硬直から復帰した少佐が、慌てたように、ところどころ声を詰まらせながら言う。
「いや、そういうわけじゃねえけどよ……」
「のー。そんな風に気を使って頂かなくても結構です。ツインテールじゃない私が、その……些か不細工なのは、ちゃんとわかっていますから」
「だから、そうじゃなくてだな……」
「……あ、あまりじろじろと見ないで下さい。わ、私だってこの姿は、その、は、恥ずかしいんです」
私の感情マップに反応して、プライベートボディの頬が赤色に染まっていることを自覚し、少佐の視線から逃れるようにちょっと顔を伏せながら、私は告げる。
ソウザキ少佐が何か、ぐ、と言葉に詰まったような声を漏らした。
それから、何かを必死に取り繕うような声で言う。
「へ、ヘルメット……ほら、お前、あれだ。その、ヘルメット被れ」
「分かりました」
頷いて、私は長い髪を束ねて押し込み、ヘルメットを被る。ツインテールでない姿を見られずに済んで、私はちょっとほっとする。
ソウザキ少佐も、何やら深々と溜め息を一つ吐いて、つぶやく。
「お前は、その……あれだ。いつもの髪型でいた方がいいな」
「ええ。やはり、ツインテールの私でなければ美少女とは言えないです」
「そうじゃなくて、今の髪型だとあまりに、その……いや、何でもない」
ヘルメット越しにこめかみを押さえるような仕草をして、何かを振り払うように頭をぶんぶんと振るう少佐。

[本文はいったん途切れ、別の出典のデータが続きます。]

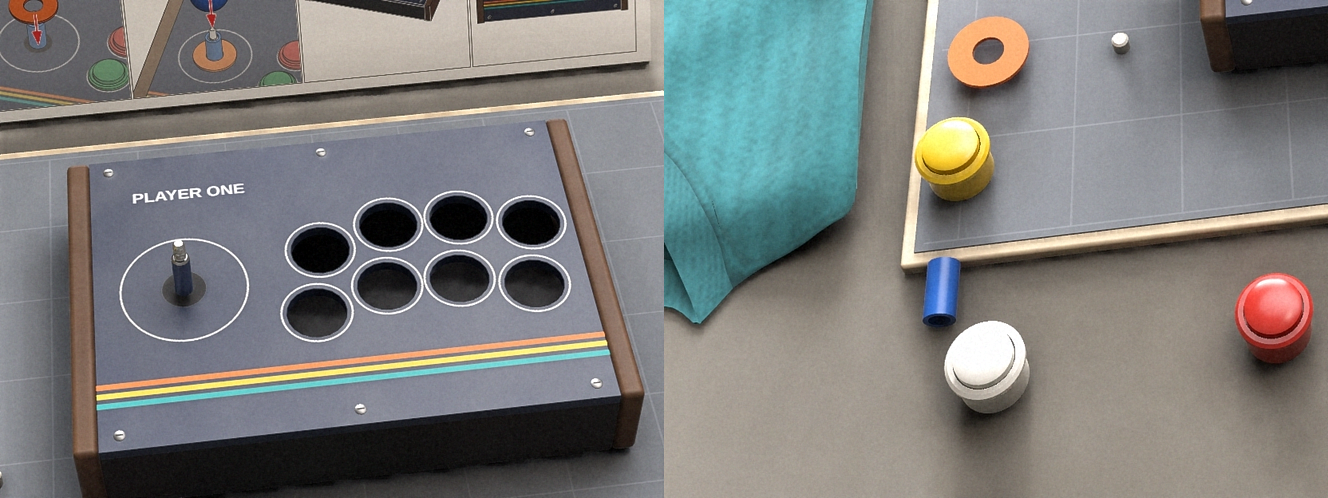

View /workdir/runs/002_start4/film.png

「と、とにかく、エンジンかけるぞ。舌を噛まないようにだけ注意しとけ」
「いえっさー」
と私が頷くのと同時。
老骨に鞭を打つように、ぶるり、と機体が震えて老いた機体が目を覚ます。
低く唸るような振動。
エンジンの回転数が増していくのにつれて、それは大きくなっていく。
ついでに言えば、私の不安もそれに比例して増していく。
思わず、無線で管制室と幾つかやり取りをしている少佐に、私は尋ねる。
「あわわわわわわ……こ、これ本当に大丈夫なんですか……?」
「大丈夫だ。こと信頼性に関してはお前の機体よりも遥かに上だぜ」
「ゆ、揺れてます! めっちゃ揺れてますよ!? 揺れてるじゃないですか!?」
「これが普通だ。我慢しろ」
「だ、だだだ駄目です! 無理無理無理!」
「落ち着け」
「落ちるぅっ!」
「まだ飛んでねえっての――今からだ」
そして機体が前進を始める。急速に高まっていくエンジン音。加速していく機体。
「しょ、少佐……こ、こここ怖いです……」
「歌でも歌うか。気が紛れるぞ」
と言って、彼は「デイジー・ベル」を割と良い声で歌い始める。
ただし、知っているのは有名なコーラス部の歌詞の、しかも途中までらしく、ひたすらそれをリピートしている辺り適当過ぎる。それに正直、他人にその曲を歌われると小っ恥ずかしい気持ちになるのだ――しかし、怖くてそれどころじゃない。
速度が増していき、キャノピーの外の空気が重くなっていくのが、感覚センサーを通してはっきりと分かる。微かに聞こえる機体の軋み。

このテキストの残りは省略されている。